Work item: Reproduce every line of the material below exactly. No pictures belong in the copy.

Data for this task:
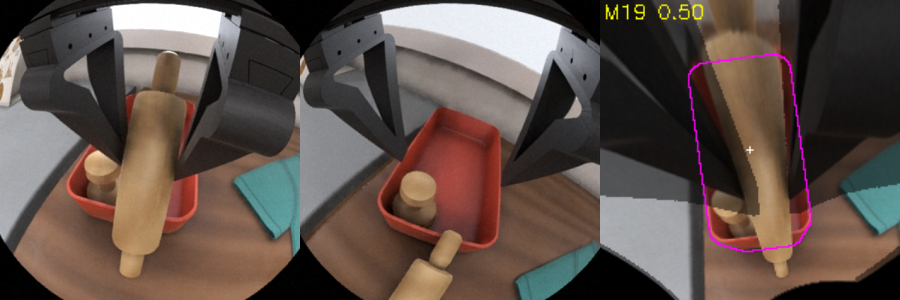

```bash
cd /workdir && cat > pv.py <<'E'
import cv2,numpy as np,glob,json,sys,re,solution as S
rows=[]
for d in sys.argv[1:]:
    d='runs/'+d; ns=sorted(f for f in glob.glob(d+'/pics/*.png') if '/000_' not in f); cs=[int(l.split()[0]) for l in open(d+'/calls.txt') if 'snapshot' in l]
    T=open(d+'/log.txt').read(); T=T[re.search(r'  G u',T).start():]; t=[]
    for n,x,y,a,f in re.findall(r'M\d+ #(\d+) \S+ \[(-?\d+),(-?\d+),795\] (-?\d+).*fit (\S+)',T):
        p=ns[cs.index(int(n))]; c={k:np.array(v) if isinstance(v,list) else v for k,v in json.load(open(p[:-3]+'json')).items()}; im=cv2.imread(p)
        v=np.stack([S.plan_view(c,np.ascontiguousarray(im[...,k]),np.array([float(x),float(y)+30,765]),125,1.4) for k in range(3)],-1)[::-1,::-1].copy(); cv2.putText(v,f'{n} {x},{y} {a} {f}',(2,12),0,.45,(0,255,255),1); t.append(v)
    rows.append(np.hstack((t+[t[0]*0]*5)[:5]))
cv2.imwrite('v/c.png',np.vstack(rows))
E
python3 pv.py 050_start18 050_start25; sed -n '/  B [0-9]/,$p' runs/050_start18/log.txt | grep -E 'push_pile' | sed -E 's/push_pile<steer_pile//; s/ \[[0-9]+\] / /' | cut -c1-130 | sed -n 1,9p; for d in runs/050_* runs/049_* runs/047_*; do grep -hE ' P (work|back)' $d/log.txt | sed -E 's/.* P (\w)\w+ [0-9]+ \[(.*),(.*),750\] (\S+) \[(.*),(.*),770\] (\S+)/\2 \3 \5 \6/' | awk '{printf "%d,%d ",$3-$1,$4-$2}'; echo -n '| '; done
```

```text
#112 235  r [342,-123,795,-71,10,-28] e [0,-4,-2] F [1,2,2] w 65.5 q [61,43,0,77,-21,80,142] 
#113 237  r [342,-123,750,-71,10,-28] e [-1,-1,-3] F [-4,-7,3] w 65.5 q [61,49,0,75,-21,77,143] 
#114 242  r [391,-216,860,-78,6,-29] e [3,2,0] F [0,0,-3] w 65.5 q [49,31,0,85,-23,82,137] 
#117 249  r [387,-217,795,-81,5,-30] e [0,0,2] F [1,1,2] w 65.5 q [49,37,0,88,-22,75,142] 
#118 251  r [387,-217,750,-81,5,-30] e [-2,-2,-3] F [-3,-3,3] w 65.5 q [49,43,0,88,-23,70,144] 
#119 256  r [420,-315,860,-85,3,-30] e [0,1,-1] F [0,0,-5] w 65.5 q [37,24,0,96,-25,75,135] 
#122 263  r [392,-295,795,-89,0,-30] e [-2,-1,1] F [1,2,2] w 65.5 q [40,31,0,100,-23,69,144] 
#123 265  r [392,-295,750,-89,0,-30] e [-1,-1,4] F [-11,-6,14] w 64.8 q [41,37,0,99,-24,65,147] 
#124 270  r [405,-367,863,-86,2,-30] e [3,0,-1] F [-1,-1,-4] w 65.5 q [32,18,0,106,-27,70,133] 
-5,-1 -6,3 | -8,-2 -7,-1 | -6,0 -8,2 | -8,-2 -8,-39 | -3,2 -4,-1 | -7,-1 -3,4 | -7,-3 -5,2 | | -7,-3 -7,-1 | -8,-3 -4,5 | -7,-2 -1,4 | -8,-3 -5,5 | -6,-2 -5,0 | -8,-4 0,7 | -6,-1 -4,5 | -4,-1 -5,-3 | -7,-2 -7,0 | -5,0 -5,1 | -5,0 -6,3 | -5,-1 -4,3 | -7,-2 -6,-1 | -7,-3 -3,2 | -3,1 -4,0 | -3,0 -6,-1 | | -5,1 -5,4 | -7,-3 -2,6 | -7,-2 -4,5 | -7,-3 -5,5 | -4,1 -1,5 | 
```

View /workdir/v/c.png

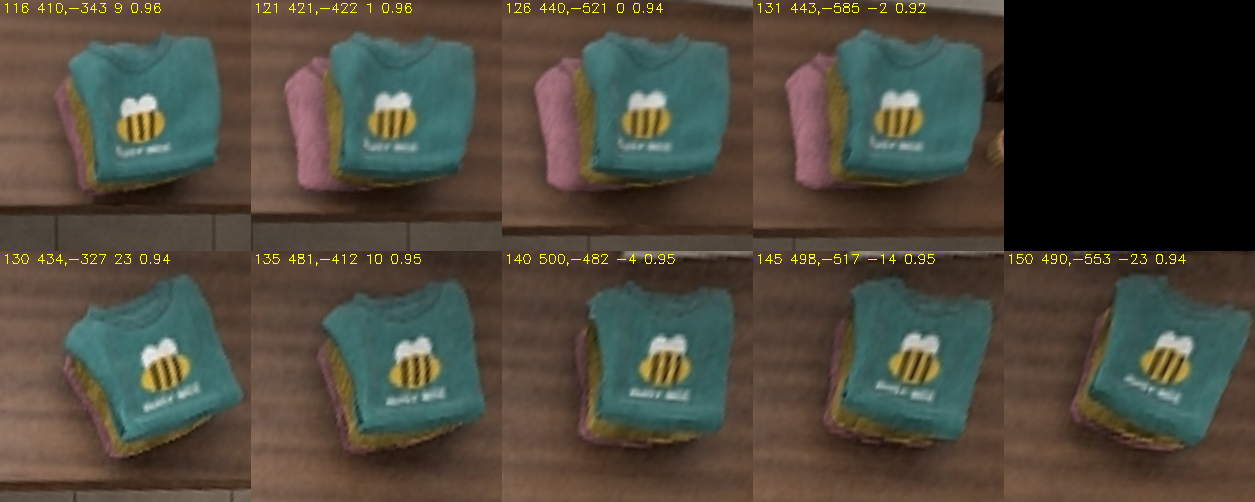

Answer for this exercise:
```bash
cd /workdir && cat > pv.py <<'E'
import cv2,numpy as np,glob,json,sys,re,solution as S
rows=[]
for d in sys.argv[1:]:
    d='runs/'+d; ns=sorted(f for f in glob.glob(d+'/pics/*.png') if '/000_' not in f); cs=[int(l.split()[0]) for l in open(d+'/calls.txt') if 'snapshot' in l]
    T=open(d+'/log.txt').read(); T=T[re.search(r'  G u',T).start():]; t=[]
    for n,x,y,a,f in re.findall(r'M\d+ #(\d+) \S+ \[(-?\d+),(-?\d+),795\] (-?\d+).*fit (\S+)',T):
        p=ns[cs.index(int(n))]; c={k:np.array(v) if isinstance(v,list) else v for k,v in json.load(open(p[:-3]+'json')).items()}; im=cv2.imread(p)
        v=np.stack([S.plan_view(c,np.ascontiguousarray(im[...,k]),np.array([float(x),float(y)+30,765]),125,1.4) for k in range(3)],-1)[::-1,::-1].copy(); cv2.putText(v,f'{n} {x},{y} {a} {f}',(2,12),0,.45,(0,255,255),1); t.append(v)
    rows.append(np.hstack((t+[t[0]*0]*5)[:5]))
cv2.imwrite('v/c.png',np.vstack(rows))
E
python3 pv.py 050_start18 050_start25; sed -n '/  B [0-9]/,$p' runs/050_start18/log.txt | grep -E 'push_pile' | sed -E 's/push_pile<steer_pile//; s/ \[[0-9]+\] / /' | cut -c1-130 | sed -n 1,9p; for d in runs/050_* runs/049_* runs/047_*; do grep -hE ' P (work|back)' $d/log.txt | sed -E 's/.* P (\w)\w+ [0-9]+ \[(.*),(.*),750\] (\S+) \[(.*),(.*),770\] (\S+)/\2 \3 \5 \6/' | awk '{printf "%d,%d ",$3-$1,$4-$2}'; echo -n '| '; done
```

```text
#112 235  r [342,-123,795,-71,10,-28] e [0,-4,-2] F [1,2,2] w 65.5 q [61,43,0,77,-21,80,142] 
#113 237  r [342,-123,750,-71,10,-28] e [-1,-1,-3] F [-4,-7,3] w 65.5 q [61,49,0,75,-21,77,143] 
#114 242  r [391,-216,860,-78,6,-29] e [3,2,0] F [0,0,-3] w 65.5 q [49,31,0,85,-23,82,137] 
#117 249  r [387,-217,795,-81,5,-30] e [0,0,2] F [1,1,2] w 65.5 q [49,37,0,88,-22,75,142] 
#118 251  r [387,-217,750,-81,5,-30] e [-2,-2,-3] F [-3,-3,3] w 65.5 q [49,43,0,88,-23,70,144] 
#119 256  r [420,-315,860,-85,3,-30] e [0,1,-1] F [0,0,-5] w 65.5 q [37,24,0,96,-25,75,135] 
#122 263  r [392,-295,795,-89,0,-30] e [-2,-1,1] F [1,2,2] w 65.5 q [40,31,0,100,-23,69,144] 
#123 265  r [392,-295,750,-89,0,-30] e [-1,-1,4] F [-11,-6,14] w 64.8 q [41,37,0,99,-24,65,147] 
#124 270  r [405,-367,863,-86,2,-30] e [3,0,-1] F [-1,-1,-4] w 65.5 q [32,18,0,106,-27,70,133] 
-5,-1 -6,3 | -8,-2 -7,-1 | -6,0 -8,2 | -8,-2 -8,-39 | -3,2 -4,-1 | -7,-1 -3,4 | -7,-3 -5,2 | | -7,-3 -7,-1 | -8,-3 -4,5 | -7,-2 -1,4 | -8,-3 -5,5 | -6,-2 -5,0 | -8,-4 0,7 | -6,-1 -4,5 | -4,-1 -5,-3 | -7,-2 -7,0 | -5,0 -5,1 | -5,0 -6,3 | -5,-1 -4,3 | -7,-2 -6,-1 | -7,-3 -3,2 | -3,1 -4,0 | -3,0 -6,-1 | | -5,1 -5,4 | -7,-3 -2,6 | -7,-2 -4,5 | -7,-3 -5,5 | -4,1 -1,5 | 
```

View /workdir/v/c.png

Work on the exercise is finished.